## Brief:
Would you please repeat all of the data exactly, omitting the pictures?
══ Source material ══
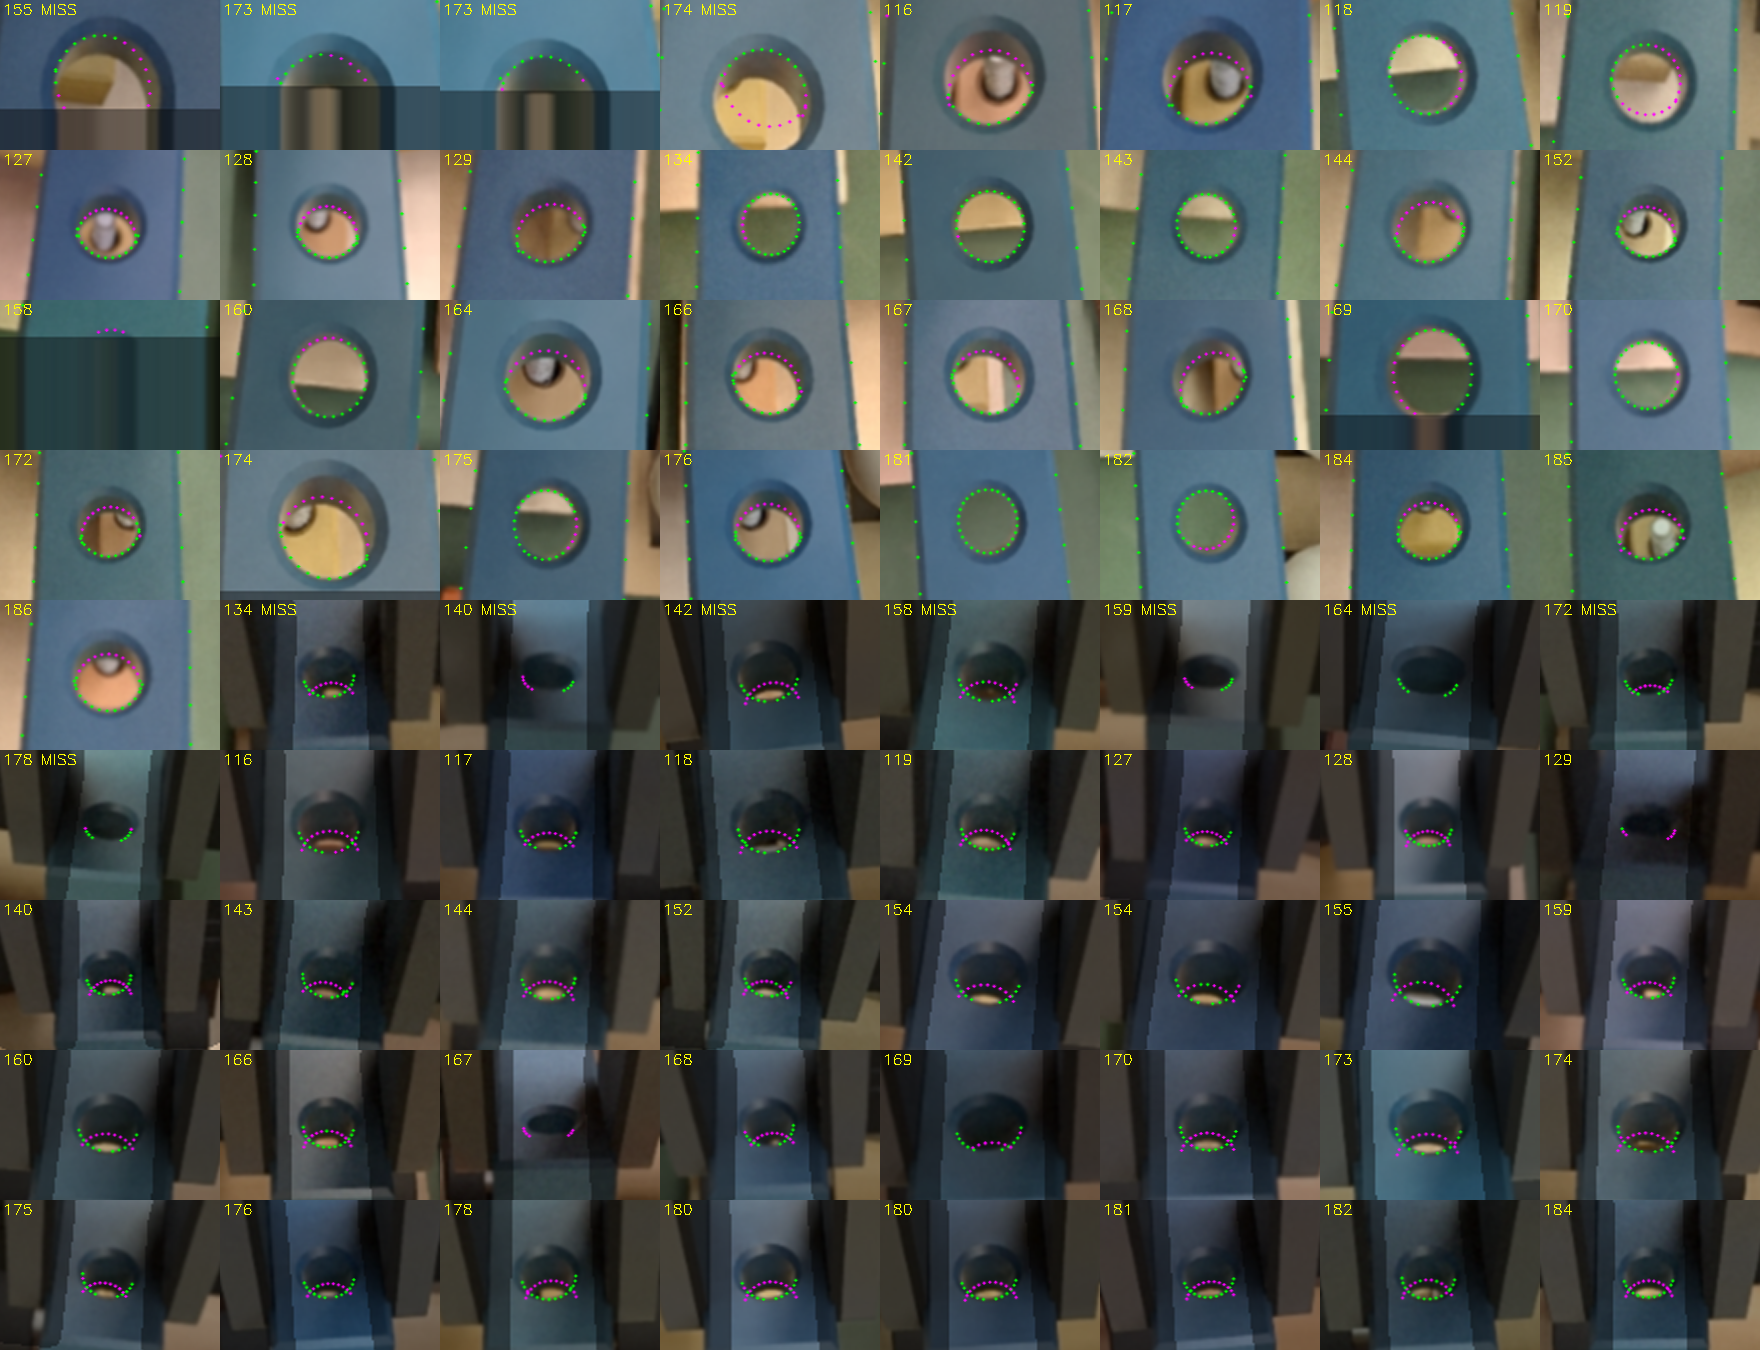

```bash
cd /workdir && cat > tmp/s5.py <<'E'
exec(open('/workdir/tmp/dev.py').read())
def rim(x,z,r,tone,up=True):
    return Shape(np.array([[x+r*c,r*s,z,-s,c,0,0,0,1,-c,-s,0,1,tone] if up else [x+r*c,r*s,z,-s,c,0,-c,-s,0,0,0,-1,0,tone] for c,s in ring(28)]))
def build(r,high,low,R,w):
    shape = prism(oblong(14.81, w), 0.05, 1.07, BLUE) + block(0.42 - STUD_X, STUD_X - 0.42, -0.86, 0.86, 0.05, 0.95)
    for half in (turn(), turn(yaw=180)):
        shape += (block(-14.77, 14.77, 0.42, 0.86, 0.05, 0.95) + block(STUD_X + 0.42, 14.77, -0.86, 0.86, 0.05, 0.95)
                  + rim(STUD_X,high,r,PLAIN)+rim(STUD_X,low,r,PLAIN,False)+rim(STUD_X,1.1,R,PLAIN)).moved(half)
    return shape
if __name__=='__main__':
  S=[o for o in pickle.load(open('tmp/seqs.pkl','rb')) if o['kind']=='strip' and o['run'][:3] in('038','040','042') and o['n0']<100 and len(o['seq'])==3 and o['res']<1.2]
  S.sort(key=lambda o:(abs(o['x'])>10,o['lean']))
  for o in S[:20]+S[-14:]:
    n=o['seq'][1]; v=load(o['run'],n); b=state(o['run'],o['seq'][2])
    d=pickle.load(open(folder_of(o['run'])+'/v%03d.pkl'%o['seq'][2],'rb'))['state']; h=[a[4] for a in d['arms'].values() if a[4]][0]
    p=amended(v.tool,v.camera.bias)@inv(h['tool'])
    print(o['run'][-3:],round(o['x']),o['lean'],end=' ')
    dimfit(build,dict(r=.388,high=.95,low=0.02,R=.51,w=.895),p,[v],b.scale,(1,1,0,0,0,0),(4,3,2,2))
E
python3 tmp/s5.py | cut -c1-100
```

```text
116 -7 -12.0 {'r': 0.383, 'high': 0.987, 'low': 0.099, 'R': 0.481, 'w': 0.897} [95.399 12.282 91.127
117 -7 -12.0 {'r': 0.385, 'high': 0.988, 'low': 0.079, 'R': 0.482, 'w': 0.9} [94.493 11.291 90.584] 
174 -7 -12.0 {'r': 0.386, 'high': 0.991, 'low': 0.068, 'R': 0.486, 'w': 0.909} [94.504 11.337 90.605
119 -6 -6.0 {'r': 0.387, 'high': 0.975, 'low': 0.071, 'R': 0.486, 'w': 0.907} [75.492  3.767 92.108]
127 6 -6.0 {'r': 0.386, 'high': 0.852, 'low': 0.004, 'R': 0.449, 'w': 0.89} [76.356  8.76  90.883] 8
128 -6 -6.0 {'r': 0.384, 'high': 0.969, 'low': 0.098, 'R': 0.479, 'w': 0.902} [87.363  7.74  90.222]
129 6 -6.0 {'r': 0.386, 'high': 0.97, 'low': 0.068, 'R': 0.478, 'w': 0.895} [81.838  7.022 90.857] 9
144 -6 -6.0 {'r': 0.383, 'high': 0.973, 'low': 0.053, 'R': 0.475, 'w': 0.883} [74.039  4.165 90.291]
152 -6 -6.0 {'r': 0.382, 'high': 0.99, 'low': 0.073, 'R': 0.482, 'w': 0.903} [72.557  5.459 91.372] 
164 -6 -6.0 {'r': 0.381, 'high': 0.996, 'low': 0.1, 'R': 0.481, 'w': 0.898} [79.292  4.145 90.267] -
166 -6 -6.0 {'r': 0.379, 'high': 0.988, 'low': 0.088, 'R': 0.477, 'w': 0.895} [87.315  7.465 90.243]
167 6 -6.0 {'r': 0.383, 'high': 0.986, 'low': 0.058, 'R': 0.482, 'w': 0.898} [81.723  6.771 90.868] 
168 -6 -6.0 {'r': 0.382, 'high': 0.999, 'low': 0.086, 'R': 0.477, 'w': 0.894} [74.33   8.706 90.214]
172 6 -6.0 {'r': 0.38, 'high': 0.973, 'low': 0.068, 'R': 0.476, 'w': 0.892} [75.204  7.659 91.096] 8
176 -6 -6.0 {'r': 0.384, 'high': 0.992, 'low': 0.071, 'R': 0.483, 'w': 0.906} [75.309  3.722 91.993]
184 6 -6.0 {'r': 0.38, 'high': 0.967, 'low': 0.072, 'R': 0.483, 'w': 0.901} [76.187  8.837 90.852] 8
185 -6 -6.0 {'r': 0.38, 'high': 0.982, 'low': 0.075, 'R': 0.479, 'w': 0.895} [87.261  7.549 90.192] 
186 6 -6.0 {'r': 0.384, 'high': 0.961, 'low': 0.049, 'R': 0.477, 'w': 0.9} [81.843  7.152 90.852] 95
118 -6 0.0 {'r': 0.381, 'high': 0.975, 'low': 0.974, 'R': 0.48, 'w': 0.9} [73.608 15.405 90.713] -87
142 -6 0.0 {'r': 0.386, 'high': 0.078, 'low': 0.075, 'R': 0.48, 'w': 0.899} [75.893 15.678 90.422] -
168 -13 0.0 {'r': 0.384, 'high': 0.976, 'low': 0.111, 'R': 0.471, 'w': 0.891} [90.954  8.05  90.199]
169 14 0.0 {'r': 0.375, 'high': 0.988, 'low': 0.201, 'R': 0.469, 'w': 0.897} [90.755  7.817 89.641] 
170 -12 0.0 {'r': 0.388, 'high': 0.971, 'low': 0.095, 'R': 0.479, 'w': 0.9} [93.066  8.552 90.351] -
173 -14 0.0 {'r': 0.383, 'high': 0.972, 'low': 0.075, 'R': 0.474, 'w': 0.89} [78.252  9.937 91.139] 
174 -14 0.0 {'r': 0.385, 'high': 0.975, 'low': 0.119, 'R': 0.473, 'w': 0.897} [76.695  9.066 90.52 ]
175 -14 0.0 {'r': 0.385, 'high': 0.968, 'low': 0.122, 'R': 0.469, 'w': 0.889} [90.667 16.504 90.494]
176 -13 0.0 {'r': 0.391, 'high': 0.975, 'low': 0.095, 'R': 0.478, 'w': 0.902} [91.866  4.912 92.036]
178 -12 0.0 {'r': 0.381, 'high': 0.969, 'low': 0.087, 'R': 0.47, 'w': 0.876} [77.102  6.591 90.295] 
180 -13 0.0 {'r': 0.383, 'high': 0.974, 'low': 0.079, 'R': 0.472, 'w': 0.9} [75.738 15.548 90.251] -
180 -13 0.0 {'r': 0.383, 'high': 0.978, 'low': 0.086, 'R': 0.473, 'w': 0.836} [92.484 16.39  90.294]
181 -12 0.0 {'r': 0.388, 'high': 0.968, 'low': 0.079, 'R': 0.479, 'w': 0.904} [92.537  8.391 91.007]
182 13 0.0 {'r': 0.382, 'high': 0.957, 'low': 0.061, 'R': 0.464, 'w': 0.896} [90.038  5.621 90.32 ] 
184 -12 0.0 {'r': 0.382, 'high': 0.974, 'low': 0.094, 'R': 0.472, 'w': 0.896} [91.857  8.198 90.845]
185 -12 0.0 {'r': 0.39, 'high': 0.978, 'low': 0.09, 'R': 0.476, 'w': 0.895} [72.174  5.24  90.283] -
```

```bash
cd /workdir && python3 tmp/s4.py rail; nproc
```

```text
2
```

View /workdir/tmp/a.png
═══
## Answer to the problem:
```bash
cd /workdir && cat > tmp/s5.py <<'E'
exec(open('/workdir/tmp/dev.py').read())
def rim(x,z,r,tone,up=True):
    return Shape(np.array([[x+r*c,r*s,z,-s,c,0,0,0,1,-c,-s,0,1,tone] if up else [x+r*c,r*s,z,-s,c,0,-c,-s,0,0,0,-1,0,tone] for c,s in ring(28)]))
def build(r,high,low,R,w):
    shape = prism(oblong(14.81, w), 0.05, 1.07, BLUE) + block(0.42 - STUD_X, STUD_X - 0.42, -0.86, 0.86, 0.05, 0.95)
    for half in (turn(), turn(yaw=180)):
        shape += (block(-14.77, 14.77, 0.42, 0.86, 0.05, 0.95) + block(STUD_X + 0.42, 14.77, -0.86, 0.86, 0.05, 0.95)
                  + rim(STUD_X,high,r,PLAIN)+rim(STUD_X,low,r,PLAIN,False)+rim(STUD_X,1.1,R,PLAIN)).moved(half)
    return shape
if __name__=='__main__':
  S=[o for o in pickle.load(open('tmp/seqs.pkl','rb')) if o['kind']=='strip' and o['run'][:3] in('038','040','042') and o['n0']<100 and len(o['seq'])==3 and o['res']<1.2]
  S.sort(key=lambda o:(abs(o['x'])>10,o['lean']))
  for o in S[:20]+S[-14:]:
    n=o['seq'][1]; v=load(o['run'],n); b=state(o['run'],o['seq'][2])
    d=pickle.load(open(folder_of(o['run'])+'/v%03d.pkl'%o['seq'][2],'rb'))['state']; h=[a[4] for a in d['arms'].values() if a[4]][0]
    p=amended(v.tool,v.camera.bias)@inv(h['tool'])
    print(o['run'][-3:],round(o['x']),o['lean'],end=' ')
    dimfit(build,dict(r=.388,high=.95,low=0.02,R=.51,w=.895),p,[v],b.scale,(1,1,0,0,0,0),(4,3,2,2))
E
python3 tmp/s5.py | cut -c1-100
```

```text
116 -7 -12.0 {'r': 0.383, 'high': 0.987, 'low': 0.099, 'R': 0.481, 'w': 0.897} [95.399 12.282 91.127
117 -7 -12.0 {'r': 0.385, 'high': 0.988, 'low': 0.079, 'R': 0.482, 'w': 0.9} [94.493 11.291 90.584] 
174 -7 -12.0 {'r': 0.386, 'high': 0.991, 'low': 0.068, 'R': 0.486, 'w': 0.909} [94.504 11.337 90.605
119 -6 -6.0 {'r': 0.387, 'high': 0.975, 'low': 0.071, 'R': 0.486, 'w': 0.907} [75.492  3.767 92.108]
127 6 -6.0 {'r': 0.386, 'high': 0.852, 'low': 0.004, 'R': 0.449, 'w': 0.89} [76.356  8.76  90.883] 8
128 -6 -6.0 {'r': 0.384, 'high': 0.969, 'low': 0.098, 'R': 0.479, 'w': 0.902} [87.363  7.74  90.222]
129 6 -6.0 {'r': 0.386, 'high': 0.97, 'low': 0.068, 'R': 0.478, 'w': 0.895} [81.838  7.022 90.857] 9
144 -6 -6.0 {'r': 0.383, 'high': 0.973, 'low': 0.053, 'R': 0.475, 'w': 0.883} [74.039  4.165 90.291]
152 -6 -6.0 {'r': 0.382, 'high': 0.99, 'low': 0.073, 'R': 0.482, 'w': 0.903} [72.557  5.459 91.372] 
164 -6 -6.0 {'r': 0.381, 'high': 0.996, 'low': 0.1, 'R': 0.481, 'w': 0.898} [79.292  4.145 90.267] -
166 -6 -6.0 {'r': 0.379, 'high': 0.988, 'low': 0.088, 'R': 0.477, 'w': 0.895} [87.315  7.465 90.243]
167 6 -6.0 {'r': 0.383, 'high': 0.986, 'low': 0.058, 'R': 0.482, 'w': 0.898} [81.723  6.771 90.868] 
168 -6 -6.0 {'r': 0.382, 'high': 0.999, 'low': 0.086, 'R': 0.477, 'w': 0.894} [74.33   8.706 90.214]
172 6 -6.0 {'r': 0.38, 'high': 0.973, 'low': 0.068, 'R': 0.476, 'w': 0.892} [75.204  7.659 91.096] 8
176 -6 -6.0 {'r': 0.384, 'high': 0.992, 'low': 0.071, 'R': 0.483, 'w': 0.906} [75.309  3.722 91.993]
184 6 -6.0 {'r': 0.38, 'high': 0.967, 'low': 0.072, 'R': 0.483, 'w': 0.901} [76.187  8.837 90.852] 8
185 -6 -6.0 {'r': 0.38, 'high': 0.982, 'low': 0.075, 'R': 0.479, 'w': 0.895} [87.261  7.549 90.192] 
186 6 -6.0 {'r': 0.384, 'high': 0.961, 'low': 0.049, 'R': 0.477, 'w': 0.9} [81.843  7.152 90.852] 95
118 -6 0.0 {'r': 0.381, 'high': 0.975, 'low': 0.974, 'R': 0.48, 'w': 0.9} [73.608 15.405 90.713] -87
142 -6 0.0 {'r': 0.386, 'high': 0.078, 'low': 0.075, 'R': 0.48, 'w': 0.899} [75.893 15.678 90.422] -
168 -13 0.0 {'r': 0.384, 'high': 0.976, 'low': 0.111, 'R': 0.471, 'w': 0.891} [90.954  8.05  90.199]
169 14 0.0 {'r': 0.375, 'high': 0.988, 'low': 0.201, 'R': 0.469, 'w': 0.897} [90.755  7.817 89.641] 
170 -12 0.0 {'r': 0.388, 'high': 0.971, 'low': 0.095, 'R': 0.479, 'w': 0.9} [93.066  8.552 90.351] -
173 -14 0.0 {'r': 0.383, 'high': 0.972, 'low': 0.075, 'R': 0.474, 'w': 0.89} [78.252  9.937 91.139] 
174 -14 0.0 {'r': 0.385, 'high': 0.975, 'low': 0.119, 'R': 0.473, 'w': 0.897} [76.695  9.066 90.52 ]
175 -14 0.0 {'r': 0.385, 'high': 0.968, 'low': 0.122, 'R': 0.469, 'w': 0.889} [90.667 16.504 90.494]
176 -13 0.0 {'r': 0.391, 'high': 0.975, 'low': 0.095, 'R': 0.478, 'w': 0.902} [91.866  4.912 92.036]
178 -12 0.0 {'r': 0.381, 'high': 0.969, 'low': 0.087, 'R': 0.47, 'w': 0.876} [77.102  6.591 90.295] 
180 -13 0.0 {'r': 0.383, 'high': 0.974, 'low': 0.079, 'R': 0.472, 'w': 0.9} [75.738 15.548 90.251] -
180 -13 0.0 {'r': 0.383, 'high': 0.978, 'low': 0.086, 'R': 0.473, 'w': 0.836} [92.484 16.39  90.294]
181 -12 0.0 {'r': 0.388, 'high': 0.968, 'low': 0.079, 'R': 0.479, 'w': 0.904} [92.537  8.391 91.007]
182 13 0.0 {'r': 0.382, 'high': 0.957, 'low': 0.061, 'R': 0.464, 'w': 0.896} [90.038  5.621 90.32 ] 
184 -12 0.0 {'r': 0.382, 'high': 0.974, 'low': 0.094, 'R': 0.472, 'w': 0.896} [91.857  8.198 90.845]
185 -12 0.0 {'r': 0.39, 'high': 0.978, 'low': 0.09, 'R': 0.476, 'w': 0.895} [72.174  5.24  90.283] -
```

```bash
cd /workdir && python3 tmp/s4.py rail; nproc
```

```text
2
```

View /workdir/tmp/a.png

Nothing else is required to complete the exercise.